Держа в ладонях большую чашку с кофе, девушка смотрела поверх нее на Хэма.

– Надеюсь, что смогу угодить вам обоим.

Хэм рывком поднялся с места.

– Пора доить коров.

Когда он вышел, Келли наклонилась к столу и заглянула в его чашку. Там еще оставалось больше половины кофе.

– Кажется, Хэму не понравился мой кофе, – вздохнула она.

– Он еще мальчишка. Не успел войти во вкус мужских удовольствий.

На губах Келли заиграла загадочная улыбка.

– Понятно…

Некоторое время они молча прислушивались к погребальному звону дедовских часов в гостиной.
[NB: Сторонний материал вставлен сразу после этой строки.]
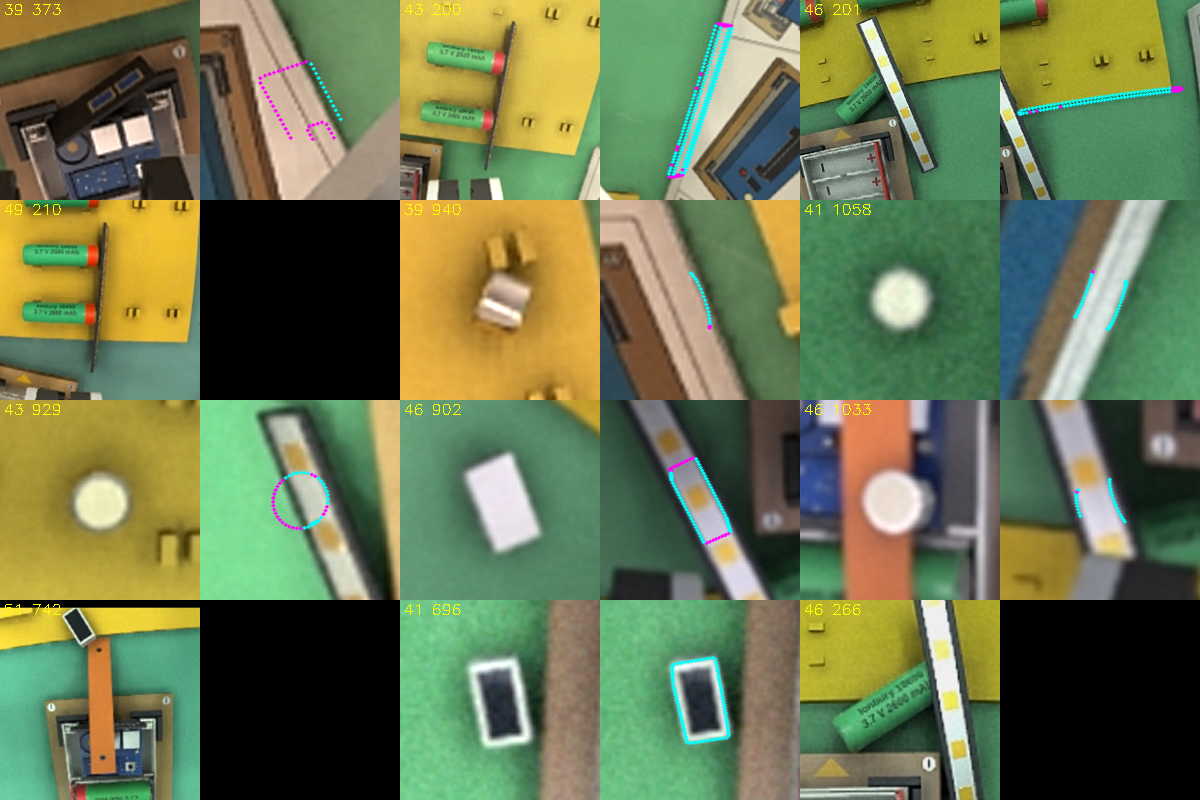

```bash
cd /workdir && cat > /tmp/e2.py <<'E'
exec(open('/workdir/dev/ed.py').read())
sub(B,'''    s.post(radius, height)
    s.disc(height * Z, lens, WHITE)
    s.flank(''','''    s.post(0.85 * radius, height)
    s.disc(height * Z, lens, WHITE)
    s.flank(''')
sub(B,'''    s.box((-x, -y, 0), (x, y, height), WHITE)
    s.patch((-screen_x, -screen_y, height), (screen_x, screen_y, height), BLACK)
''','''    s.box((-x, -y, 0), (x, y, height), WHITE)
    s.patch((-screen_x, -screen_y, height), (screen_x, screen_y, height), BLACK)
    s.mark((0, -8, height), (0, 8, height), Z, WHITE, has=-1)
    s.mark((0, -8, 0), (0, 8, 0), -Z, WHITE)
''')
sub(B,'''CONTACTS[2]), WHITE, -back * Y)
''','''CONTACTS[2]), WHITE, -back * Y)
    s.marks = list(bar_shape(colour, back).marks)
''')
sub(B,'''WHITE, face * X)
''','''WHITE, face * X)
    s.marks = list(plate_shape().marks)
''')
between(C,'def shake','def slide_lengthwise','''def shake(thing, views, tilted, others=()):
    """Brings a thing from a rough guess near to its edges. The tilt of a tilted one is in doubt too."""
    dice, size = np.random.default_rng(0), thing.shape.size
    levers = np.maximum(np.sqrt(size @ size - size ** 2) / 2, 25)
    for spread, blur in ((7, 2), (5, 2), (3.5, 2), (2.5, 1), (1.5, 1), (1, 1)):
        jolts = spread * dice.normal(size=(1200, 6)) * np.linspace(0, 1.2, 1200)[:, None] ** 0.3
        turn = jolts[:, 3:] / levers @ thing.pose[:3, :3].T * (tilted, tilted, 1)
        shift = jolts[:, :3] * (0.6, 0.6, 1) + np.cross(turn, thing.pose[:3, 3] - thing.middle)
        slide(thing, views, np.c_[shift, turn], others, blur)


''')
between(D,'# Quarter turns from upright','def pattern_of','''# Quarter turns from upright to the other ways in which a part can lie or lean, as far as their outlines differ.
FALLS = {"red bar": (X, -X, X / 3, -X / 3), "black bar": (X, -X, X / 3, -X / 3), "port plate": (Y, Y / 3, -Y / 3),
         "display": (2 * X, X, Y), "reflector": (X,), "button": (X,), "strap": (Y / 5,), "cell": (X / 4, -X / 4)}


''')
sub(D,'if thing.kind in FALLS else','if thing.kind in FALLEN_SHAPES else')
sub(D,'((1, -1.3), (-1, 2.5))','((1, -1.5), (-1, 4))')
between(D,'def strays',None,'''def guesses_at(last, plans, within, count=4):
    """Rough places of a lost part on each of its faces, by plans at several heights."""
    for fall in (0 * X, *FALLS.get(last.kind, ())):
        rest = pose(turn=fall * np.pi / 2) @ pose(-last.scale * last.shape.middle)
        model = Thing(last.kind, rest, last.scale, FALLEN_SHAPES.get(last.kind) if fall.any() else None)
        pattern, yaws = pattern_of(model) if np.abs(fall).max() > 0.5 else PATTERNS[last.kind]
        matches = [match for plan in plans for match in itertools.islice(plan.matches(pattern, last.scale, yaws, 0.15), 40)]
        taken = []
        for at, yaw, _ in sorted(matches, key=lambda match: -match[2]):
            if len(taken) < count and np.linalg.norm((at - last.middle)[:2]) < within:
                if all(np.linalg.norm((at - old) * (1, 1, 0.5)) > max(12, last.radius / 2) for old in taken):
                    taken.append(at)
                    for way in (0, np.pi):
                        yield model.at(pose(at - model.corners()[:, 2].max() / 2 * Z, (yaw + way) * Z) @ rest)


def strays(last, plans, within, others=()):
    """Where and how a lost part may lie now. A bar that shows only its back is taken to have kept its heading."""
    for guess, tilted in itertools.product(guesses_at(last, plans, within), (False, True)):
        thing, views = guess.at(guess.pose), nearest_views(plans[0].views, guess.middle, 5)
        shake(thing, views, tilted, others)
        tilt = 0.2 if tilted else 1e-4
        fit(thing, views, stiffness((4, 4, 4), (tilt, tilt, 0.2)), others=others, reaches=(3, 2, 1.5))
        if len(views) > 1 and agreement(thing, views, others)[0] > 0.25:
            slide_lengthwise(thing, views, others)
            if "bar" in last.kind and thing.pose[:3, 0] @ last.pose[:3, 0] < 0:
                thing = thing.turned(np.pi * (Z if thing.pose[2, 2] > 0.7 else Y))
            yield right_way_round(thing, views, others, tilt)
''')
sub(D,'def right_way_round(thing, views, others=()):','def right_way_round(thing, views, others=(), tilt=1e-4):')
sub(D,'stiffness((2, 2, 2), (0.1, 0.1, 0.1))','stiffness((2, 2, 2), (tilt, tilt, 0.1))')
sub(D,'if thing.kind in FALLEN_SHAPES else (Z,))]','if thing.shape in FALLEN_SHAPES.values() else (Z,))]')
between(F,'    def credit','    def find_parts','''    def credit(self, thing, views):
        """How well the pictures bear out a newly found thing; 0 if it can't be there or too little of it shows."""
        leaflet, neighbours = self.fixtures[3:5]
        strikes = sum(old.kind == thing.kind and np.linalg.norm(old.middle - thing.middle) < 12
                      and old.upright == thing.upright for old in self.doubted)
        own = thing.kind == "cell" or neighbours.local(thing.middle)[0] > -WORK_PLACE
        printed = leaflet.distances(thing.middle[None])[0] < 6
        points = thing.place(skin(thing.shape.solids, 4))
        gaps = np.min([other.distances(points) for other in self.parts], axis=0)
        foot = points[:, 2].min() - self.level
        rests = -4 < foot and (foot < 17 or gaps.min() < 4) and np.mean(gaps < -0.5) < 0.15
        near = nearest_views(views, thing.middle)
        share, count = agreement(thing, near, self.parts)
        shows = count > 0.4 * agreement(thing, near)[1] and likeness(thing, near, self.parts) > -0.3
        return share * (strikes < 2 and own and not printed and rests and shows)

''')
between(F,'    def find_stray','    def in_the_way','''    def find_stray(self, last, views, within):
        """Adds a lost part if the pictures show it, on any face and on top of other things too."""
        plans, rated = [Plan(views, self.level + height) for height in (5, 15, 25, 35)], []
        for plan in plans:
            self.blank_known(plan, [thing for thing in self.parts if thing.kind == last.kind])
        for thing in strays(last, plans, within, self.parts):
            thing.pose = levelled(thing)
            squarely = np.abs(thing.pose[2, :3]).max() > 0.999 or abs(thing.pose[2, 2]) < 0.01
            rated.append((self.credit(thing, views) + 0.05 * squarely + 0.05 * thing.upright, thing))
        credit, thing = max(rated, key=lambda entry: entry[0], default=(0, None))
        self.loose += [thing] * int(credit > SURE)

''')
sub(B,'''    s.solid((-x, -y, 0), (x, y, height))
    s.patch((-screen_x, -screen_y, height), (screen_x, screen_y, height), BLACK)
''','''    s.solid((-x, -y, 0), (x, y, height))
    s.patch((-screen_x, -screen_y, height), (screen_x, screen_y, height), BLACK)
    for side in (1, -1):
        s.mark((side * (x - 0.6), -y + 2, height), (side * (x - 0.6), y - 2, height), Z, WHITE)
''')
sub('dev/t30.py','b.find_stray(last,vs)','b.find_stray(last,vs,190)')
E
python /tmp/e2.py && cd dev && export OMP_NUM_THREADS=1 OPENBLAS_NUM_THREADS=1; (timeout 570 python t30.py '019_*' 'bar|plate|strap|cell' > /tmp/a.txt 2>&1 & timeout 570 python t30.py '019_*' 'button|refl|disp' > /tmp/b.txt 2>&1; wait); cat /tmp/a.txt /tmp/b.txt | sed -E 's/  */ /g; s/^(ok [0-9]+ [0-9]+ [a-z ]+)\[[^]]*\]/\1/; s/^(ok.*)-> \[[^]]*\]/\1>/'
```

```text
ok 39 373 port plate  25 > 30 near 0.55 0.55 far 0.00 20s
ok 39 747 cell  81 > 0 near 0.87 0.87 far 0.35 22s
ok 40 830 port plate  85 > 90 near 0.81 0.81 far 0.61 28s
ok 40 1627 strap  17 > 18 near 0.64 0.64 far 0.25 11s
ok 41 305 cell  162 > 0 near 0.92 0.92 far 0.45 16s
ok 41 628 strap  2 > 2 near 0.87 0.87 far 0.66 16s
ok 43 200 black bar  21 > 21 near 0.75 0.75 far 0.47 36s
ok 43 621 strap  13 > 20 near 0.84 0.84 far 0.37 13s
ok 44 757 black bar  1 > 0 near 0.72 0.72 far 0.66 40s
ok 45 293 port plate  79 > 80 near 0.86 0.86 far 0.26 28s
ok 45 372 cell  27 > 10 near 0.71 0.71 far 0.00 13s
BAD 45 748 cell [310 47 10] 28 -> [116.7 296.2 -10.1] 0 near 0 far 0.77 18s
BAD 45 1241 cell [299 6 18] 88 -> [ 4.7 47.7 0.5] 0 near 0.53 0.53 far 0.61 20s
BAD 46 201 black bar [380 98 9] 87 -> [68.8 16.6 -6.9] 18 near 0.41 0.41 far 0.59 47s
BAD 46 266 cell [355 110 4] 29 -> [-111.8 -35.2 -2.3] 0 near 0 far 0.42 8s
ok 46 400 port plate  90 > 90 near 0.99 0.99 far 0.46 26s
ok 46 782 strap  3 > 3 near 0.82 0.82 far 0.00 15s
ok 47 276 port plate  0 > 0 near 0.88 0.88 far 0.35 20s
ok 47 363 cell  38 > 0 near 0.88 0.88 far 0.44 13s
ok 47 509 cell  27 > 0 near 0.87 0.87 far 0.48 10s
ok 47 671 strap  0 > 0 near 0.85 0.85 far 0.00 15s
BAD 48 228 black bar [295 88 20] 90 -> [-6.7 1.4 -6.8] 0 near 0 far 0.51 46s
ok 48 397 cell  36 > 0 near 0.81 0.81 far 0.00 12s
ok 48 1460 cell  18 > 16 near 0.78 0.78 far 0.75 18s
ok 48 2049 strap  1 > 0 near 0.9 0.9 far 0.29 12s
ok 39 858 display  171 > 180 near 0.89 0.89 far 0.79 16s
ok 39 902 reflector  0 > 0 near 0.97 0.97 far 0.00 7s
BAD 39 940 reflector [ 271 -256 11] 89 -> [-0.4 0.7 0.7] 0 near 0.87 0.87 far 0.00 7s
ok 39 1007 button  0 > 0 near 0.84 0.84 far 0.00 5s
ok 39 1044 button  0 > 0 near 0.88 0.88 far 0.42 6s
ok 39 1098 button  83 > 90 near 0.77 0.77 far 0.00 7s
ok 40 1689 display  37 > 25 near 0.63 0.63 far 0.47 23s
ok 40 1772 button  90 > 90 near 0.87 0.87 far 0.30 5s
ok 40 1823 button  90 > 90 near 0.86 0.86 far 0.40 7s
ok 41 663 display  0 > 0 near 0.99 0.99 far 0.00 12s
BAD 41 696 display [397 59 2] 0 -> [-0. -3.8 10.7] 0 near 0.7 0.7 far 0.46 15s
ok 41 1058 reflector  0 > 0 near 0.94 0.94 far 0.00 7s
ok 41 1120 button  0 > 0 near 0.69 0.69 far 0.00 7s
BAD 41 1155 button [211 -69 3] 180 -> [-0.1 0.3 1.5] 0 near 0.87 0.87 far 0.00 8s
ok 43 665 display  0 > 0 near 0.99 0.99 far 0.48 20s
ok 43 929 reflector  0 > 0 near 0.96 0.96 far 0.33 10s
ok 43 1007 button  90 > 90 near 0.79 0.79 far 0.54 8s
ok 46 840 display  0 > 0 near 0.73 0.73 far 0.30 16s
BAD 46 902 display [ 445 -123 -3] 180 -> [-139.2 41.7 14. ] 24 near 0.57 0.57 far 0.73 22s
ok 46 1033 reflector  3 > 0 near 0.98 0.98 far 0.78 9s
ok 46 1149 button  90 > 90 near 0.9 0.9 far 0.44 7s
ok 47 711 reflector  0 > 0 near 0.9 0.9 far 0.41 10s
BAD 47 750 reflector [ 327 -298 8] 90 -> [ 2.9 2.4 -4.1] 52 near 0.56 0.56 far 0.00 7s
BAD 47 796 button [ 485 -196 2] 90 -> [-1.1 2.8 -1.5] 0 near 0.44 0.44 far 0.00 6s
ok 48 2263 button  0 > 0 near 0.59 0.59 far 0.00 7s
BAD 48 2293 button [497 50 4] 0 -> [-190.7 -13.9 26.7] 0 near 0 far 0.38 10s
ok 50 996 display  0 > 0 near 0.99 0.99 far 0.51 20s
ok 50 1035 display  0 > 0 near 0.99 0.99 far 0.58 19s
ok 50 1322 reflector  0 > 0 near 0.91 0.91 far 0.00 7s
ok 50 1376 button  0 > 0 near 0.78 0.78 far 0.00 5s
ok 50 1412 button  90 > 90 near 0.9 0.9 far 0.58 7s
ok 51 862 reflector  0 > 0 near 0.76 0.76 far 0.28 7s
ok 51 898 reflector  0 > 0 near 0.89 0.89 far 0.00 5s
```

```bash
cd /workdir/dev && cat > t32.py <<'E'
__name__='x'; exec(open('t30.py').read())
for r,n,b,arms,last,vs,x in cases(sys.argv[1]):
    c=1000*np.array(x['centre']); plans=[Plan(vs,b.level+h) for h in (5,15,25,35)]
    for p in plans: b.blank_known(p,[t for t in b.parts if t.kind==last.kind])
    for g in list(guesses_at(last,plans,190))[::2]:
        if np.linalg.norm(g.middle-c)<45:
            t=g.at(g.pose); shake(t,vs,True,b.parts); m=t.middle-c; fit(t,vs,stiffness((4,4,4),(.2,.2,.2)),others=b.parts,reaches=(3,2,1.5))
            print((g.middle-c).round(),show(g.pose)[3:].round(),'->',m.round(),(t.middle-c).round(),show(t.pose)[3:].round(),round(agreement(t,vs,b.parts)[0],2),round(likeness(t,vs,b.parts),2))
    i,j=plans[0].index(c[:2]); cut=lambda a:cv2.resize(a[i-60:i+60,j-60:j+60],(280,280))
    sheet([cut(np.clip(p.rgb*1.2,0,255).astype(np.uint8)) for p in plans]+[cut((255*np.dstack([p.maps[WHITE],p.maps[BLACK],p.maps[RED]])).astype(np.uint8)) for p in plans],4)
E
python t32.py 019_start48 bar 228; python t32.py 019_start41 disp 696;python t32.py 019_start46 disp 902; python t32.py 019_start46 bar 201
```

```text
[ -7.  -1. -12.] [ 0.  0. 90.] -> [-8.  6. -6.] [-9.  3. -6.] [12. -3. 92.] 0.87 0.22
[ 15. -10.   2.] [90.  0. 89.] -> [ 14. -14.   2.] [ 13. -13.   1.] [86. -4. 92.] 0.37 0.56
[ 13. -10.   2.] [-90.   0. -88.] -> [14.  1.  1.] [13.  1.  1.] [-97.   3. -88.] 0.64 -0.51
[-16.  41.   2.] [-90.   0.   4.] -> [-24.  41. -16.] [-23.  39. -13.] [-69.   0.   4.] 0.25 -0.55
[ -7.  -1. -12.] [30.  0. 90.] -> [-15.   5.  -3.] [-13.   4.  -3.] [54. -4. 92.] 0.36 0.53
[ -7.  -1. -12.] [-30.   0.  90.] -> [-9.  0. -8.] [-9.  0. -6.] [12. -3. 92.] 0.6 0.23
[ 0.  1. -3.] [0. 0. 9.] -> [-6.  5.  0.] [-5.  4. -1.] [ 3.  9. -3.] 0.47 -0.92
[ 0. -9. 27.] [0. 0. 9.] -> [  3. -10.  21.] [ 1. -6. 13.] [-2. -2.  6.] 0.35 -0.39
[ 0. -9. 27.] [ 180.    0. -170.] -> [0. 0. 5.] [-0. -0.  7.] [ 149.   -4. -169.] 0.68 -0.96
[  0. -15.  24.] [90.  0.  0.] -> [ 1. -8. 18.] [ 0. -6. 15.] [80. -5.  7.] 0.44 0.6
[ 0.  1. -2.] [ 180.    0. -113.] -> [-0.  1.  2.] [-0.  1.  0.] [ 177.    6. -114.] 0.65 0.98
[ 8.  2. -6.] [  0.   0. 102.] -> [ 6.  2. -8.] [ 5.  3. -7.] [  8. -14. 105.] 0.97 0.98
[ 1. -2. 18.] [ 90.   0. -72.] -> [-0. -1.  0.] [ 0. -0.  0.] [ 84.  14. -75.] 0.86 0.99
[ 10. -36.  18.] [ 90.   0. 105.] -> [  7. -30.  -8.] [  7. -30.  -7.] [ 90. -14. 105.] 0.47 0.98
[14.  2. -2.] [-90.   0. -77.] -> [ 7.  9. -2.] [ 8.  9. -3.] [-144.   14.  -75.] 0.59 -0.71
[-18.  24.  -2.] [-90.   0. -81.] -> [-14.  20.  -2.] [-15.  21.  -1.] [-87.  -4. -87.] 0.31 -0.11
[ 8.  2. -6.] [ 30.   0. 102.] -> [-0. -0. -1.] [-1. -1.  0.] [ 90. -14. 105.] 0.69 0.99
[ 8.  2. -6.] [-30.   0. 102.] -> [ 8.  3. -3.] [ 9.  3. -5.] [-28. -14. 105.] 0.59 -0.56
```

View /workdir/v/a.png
– Восемь часов, – произнесла Келли. – Мне пора идти. Машины с молоком – последние из тех, что здесь останавливаются.

Нат обернулся к ней, опустив руки на широко расставленные колени.

– Зачем тебе уходить? Ты теперь будешь жить здесь.

– Надо там кое-что закончить. Забрать те немногие вещи, сдать комнату, уволиться с работы.

Она положила тонкую руку на стол. Некоторое время Нат смотрел на нее, потом накрыл своей огромной волосатой ладонью.

– Останься. Приготовишь мне ужин. Завтра утром у тебя будет сколько угодно времени для всех этих мелочей.

Она сжимала и разжимала руку под его ладонью. Как ни странно, движения совпадали с биением его сердца.

Неожиданно она хихикнула. Нат уже пятьдесят лет, если не больше, не слышал девичьего хихиканья.



– У меня с собой ничего нет. Даже спать не в чем. Придется лечь в постель голой.

Он почувствовал, как вспыхнуло жаром лицо, как застучала в висках кровь. Во рту пересохло, язык, словно разбух.

– Наверху полно одежды, ночные рубашки тоже есть. Это одежда моей жены. Она была такая же худенькая, как и ты. И очень гордилась своей внешностью. Там есть все, что тебе понадобится.

Она смотрела на него широко раскрытыми невинными глазами.

– Но это же ее вещи! Вы считаете, что это нормально? Вы не возражаете?

– Не возражаю.

Он крепче сжал ее руку.

– Но что сказала бы она?

– Ее больше нет. Она умерла.

Нат сжал ее руку с такой силой, что Келли поморщилась.

– Мне больно!

Он выпустил ее руку. Поднял свою к глазам, долго смотрел на нее.

– Прости… Просто… прикосновение женщины… Так давно этого не было… Прости старика…

– Нет! – прошептала она. – Вы совсем не старик.

– Мне за семьдесят! И я давно не чувствовал ничего подобного.

– Возраст ничего не значит. Все зависит от того, насколько крепко сделана вещь. Мраморная плита на кладбище… ваш дом… эти стены, полы, стол. – Она положила руки на дубовый стол.

Он все смотрел и смотрел на свою заскорузлую ладонь со ссадинами, мозолями, вздувшимися венами, с черной сланцевой грязью под ногтями.

– Я старый человек.

Она наклонилась вперед, взяла его руку в свои, приложила к груди.

– Вы говорили о женском прикосновении. Прикоснитесь же ко мне.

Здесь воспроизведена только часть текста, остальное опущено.